QuickStart

Welcome to Vaibify. If you already have Docker/Colima installed, then it will only take five minutes to install it, open the dashboard, and have a Docker container ready for your first analysis.

1. Install

You need Python 3.9 or later and Docker (or Colima on macOS) running on your machine. If Docker is not installed, see the longer install guide for platform-specific instructions; otherwise:

pip install vaibify
vaibify

Run vaibify with no arguments in any directory to start the hub — a local web server on http://127.0.0.1:8050 — in your web browser.

Vaibify landing page

You should see the Vaibify logo, the tagline, and an empty Containers list. No projects yet — let’s create one.

2. Create your first container

Click the + icon next to Containers. Two choices appear:

  • Add Existing — point at a folder that already has a vaibify.yml (someone else’s project, or one of yours from another machine).

  • Create New — start a new project from a template.

Click Create New. The setup wizard opens.

Setup wizard, step 1

The wizard walks you through eight steps. None of them require anything beyond clicks and short text answers; every step has a ? button that explains what the field controls.

Step

What you do

Default

1. Project Directory

Choose a folder on your host (e.g. ~/src/my-analysis). Vaibify writes vaibify.yml here.

2. Template

Pick sandbox for a clean room, toolkit for developing several libraries side-by-side, or workflow for a reproducible analysis with predefined steps.

sandbox

3. Project Name

The container name. Lowercase letters, digits, and hyphens.

folder name

4. Python Version

Vaibify supports 3.9 through 3.14.

3.12

5. Repositories

Git URLs to clone into the container at startup. Skip if you have none yet.

6. Features & Authentication

Toggle Jupyter, R, Julia, LaTeX, Claude Code, and GitHub authentication.

LaTeX on

7. Packages

Extra apt or pip packages on top of the template.

8. Summary

Review the choices and create!

Click Create on the summary step. Vaibify builds the Docker image in the background. First builds take five to fifteen minutes depending on which features you enabled and your network speed; subsequent rebuilds are much faster because Docker caches the layers.

When the build finishes, the wizard closes and the dashboard opens.

Container dashboard

You are now inside the container’s dashboard. The toolbar shows the container name and (for workflow projects) the active workflow. The left panel shows pipeline steps. The right side has tabs for the container’s repositories, an embedded terminal, a sync panel for GitHub/Overleaf/Zenodo, and a figure viewer.

Click in the terminal section to activate it and access a shell session inside the container.

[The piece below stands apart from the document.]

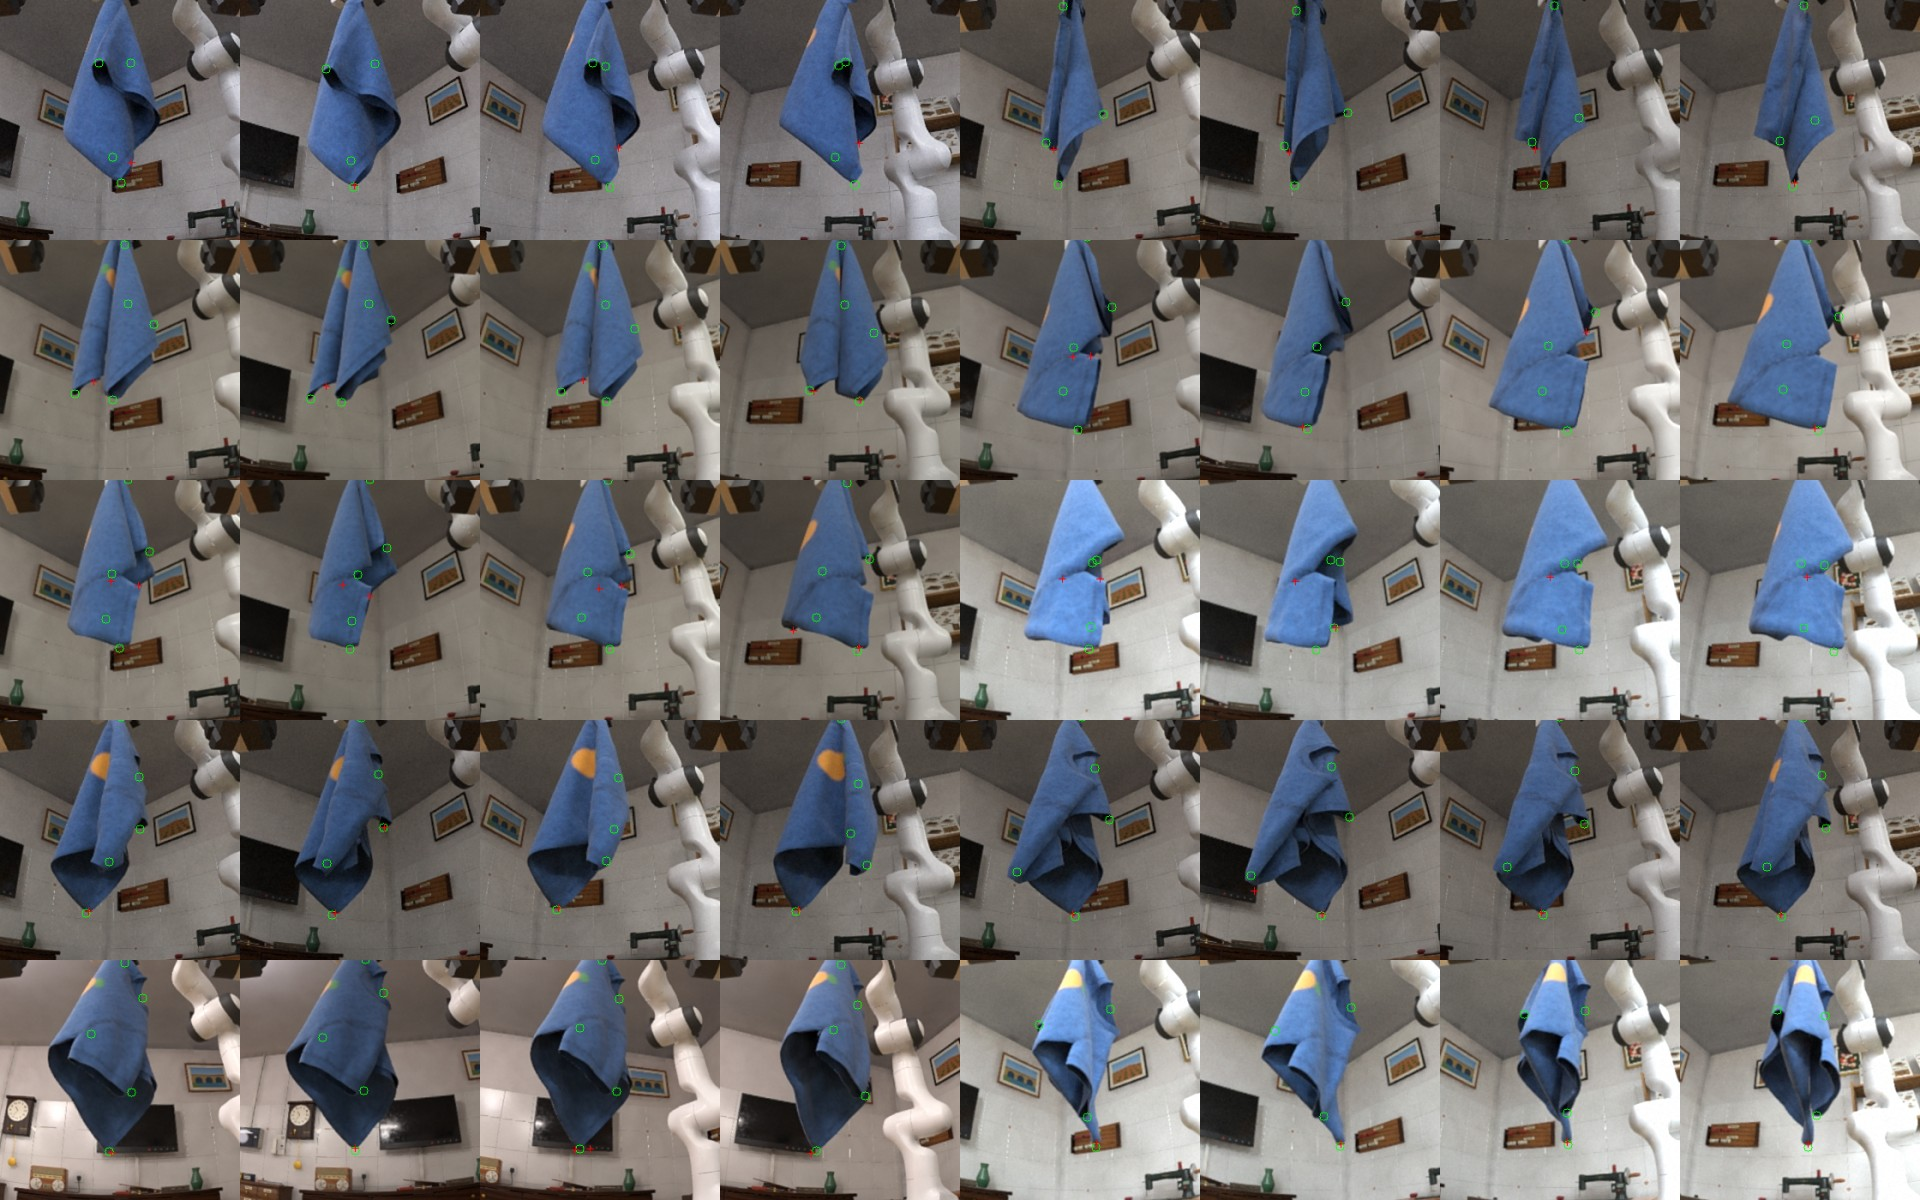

Whatever you do here — installing a package, running a script, launching Claude Code with claude — is sealed inside the container. Your home directory, your SSH keys, and the rest of your filesystem are not visible to anything in there.

You have your first Vaibify container.

3. Where to next

The dashboard is the everyday workspace; the rest of the docs go deeper.

  • The three templates: sandbox, toolkit, workflow — which one to pick and how they differ. Sandbox is a clean room. Toolkit is for developing several peer libraries together. Workflow is for reproducible multi-step analyses where each step’s output gets inspected and signed off.

  • The dashboard tour — every panel in the running container’s UI: pipeline status dots, the repos panel, the embedded terminal, the figure viewer, and the verification state machine that records which step outputs you have looked at.

  • Security model — what Vaibify protects against (escaped code, leaked credentials, host filesystem access) and what it does not. Worth reading before you let any agent write code in your container.

  • Configuration reference — every field in vaibify.yml, container.conf, and workflow.json. You almost never need to hand-edit these; the wizard writes them for you.

  • Connecting external services — how to push to GitHub, sync with Overleaf, and archive a result on Zenodo from inside a container. Credentials are resolved from your host’s keychain at request time and never persisted in the container.

  • Agent action catalog — the named operations an AI coding agent inside the container can ask the dashboard to perform on its behalf, and the verification each one triggers.

  • Command line interface - Vaibify comes with an full command line interface to access your container from a shell running on your host. Push and pull files from the container, access the container terminal from a host terminal (i.e., outside of the vaibify web application), and scripting are all available.

If something goes wrong — Docker not running, port collision, a build that hangs — the long-form install guide has the platform-specific troubleshooting.